There was silence for a moment. It was always like that these days. As soon as people heard Jack's name, it hit the famous-name register. Yeah, know that one. A celeb. New York was full of them. But Jack was a recent celeb. He wasn't used to it.
"The Jack Devereaux?" the lieutenant said after a beat.
"Which would that be?" Jack might be paralyzed for life, but he couldn't resist playing out the famous-name game.
"Creighton Blackstone's son?" Already amazement was sounding in the officer's voice.

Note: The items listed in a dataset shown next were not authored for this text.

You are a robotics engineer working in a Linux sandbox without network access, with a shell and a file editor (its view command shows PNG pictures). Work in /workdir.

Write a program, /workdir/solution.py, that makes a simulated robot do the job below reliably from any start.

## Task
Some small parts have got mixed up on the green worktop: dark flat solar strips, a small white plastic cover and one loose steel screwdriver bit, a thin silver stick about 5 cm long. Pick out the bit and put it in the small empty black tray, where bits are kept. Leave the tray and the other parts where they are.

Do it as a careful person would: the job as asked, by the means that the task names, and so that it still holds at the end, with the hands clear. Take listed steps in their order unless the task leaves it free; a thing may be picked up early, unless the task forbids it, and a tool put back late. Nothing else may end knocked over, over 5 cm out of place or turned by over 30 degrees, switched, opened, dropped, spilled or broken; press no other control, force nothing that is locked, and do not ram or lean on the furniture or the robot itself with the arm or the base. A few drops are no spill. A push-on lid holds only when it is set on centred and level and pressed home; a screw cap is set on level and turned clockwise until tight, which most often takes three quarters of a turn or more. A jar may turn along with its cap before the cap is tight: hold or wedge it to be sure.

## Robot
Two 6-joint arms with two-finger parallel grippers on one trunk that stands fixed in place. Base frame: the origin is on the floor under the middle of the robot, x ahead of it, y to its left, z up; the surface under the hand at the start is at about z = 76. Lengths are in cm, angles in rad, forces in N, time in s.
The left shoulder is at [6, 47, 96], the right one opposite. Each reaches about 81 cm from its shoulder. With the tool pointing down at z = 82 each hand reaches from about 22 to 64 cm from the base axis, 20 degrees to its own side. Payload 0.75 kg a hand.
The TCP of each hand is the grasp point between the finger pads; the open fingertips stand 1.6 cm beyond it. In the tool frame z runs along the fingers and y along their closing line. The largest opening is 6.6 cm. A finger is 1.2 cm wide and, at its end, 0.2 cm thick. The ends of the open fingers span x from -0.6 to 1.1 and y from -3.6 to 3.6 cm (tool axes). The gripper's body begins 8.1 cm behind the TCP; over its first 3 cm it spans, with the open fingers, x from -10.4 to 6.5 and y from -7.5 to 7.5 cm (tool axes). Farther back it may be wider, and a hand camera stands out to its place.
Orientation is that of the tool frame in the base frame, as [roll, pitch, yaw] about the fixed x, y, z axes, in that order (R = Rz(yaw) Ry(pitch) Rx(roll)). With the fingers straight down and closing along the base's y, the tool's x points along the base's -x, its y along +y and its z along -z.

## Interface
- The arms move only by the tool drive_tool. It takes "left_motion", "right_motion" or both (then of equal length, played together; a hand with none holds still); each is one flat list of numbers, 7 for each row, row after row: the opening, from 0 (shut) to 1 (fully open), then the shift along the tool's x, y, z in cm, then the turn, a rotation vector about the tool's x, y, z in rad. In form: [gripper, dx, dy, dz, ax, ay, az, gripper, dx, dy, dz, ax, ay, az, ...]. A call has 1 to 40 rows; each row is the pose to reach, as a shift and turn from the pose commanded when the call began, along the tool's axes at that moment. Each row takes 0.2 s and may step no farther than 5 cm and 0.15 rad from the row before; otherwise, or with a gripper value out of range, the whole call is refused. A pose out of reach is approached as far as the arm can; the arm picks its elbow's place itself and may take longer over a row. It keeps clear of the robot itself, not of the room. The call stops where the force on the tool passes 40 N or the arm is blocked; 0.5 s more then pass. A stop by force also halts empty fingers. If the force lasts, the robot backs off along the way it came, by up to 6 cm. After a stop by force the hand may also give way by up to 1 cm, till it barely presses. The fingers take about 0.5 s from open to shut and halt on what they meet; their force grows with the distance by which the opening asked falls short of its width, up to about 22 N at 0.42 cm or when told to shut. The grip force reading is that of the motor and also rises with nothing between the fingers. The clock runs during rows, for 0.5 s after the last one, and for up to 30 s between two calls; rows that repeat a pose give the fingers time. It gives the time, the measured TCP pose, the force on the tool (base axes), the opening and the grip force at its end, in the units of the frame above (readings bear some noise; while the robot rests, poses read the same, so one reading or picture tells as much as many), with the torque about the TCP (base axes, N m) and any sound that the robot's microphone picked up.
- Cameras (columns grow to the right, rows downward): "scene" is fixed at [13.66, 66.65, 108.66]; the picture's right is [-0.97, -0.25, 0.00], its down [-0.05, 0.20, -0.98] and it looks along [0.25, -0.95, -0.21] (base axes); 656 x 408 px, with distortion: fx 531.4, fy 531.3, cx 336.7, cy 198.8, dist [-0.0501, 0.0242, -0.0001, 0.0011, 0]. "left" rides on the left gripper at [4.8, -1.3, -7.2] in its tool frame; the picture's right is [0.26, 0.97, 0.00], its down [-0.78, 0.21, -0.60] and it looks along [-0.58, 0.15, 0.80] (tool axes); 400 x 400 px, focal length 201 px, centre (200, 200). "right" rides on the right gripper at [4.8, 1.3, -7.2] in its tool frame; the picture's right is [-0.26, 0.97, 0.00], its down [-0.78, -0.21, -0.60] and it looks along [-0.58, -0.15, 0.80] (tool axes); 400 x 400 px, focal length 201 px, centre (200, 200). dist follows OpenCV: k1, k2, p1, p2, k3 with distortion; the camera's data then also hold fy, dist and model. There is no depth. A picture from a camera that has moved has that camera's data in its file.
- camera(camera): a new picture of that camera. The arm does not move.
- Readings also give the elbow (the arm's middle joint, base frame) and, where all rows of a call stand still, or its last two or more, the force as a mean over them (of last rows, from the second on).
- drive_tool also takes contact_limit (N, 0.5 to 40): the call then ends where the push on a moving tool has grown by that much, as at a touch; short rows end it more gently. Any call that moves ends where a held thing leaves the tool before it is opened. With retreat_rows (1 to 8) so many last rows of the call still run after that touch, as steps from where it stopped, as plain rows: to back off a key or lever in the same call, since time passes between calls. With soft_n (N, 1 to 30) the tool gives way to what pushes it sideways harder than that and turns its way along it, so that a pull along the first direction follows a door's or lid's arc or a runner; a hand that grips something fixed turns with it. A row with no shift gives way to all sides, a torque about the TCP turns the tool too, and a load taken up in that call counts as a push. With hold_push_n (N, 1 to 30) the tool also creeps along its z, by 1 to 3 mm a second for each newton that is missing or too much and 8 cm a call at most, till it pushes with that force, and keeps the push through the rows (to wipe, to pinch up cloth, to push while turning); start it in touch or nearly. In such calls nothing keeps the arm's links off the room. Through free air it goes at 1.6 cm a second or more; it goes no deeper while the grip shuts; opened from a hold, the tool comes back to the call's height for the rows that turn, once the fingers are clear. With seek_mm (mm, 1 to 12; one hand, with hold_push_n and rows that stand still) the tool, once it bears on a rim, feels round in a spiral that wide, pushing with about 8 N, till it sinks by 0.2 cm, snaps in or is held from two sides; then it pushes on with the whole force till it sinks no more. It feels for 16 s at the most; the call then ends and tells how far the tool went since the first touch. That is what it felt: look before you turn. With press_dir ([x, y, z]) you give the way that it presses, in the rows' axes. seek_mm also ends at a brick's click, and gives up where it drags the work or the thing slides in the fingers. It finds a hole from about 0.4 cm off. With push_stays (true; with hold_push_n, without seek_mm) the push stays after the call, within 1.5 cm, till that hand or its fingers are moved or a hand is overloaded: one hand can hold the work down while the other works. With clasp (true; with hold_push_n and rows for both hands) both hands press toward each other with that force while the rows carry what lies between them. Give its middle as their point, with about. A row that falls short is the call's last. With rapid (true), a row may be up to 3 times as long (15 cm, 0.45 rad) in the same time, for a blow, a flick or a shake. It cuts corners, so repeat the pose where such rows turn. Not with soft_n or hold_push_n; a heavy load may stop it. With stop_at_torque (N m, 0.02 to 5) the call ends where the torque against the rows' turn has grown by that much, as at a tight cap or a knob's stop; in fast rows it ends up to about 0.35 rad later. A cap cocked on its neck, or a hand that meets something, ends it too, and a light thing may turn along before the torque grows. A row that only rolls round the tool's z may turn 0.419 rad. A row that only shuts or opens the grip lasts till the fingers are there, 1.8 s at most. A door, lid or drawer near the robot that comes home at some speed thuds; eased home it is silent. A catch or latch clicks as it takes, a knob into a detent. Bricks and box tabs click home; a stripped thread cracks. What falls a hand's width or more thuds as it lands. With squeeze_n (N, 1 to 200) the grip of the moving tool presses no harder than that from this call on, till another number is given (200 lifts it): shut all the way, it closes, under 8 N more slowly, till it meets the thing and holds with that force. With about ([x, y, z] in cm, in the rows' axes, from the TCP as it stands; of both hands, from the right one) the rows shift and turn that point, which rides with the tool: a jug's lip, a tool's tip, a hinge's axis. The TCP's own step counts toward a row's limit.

Jack and the rest of the world were pretty much with him on that one. Shock had echoed around the globe. It was difficult to believe that one of the founding fathers of the Internet, a man with a large empire, whose life had been written about and dissected a hundred times, had actually died leaving an heir no one knew he had. Including and especially the heir himself. Jack Devereaux, a perfectly ordinary young man, nobody of note, was suddenly immensely wealthy. Or soon to be wealthy. Who'd have thunk?
"Yes, sir, I am," Jack admitted. Until two weeks ago he'd been a young entrepreneur struggling to build his own Internet company. And his mother, bitter to the end because her husband had left her long before making his fortune and having to share it with her, had never told him.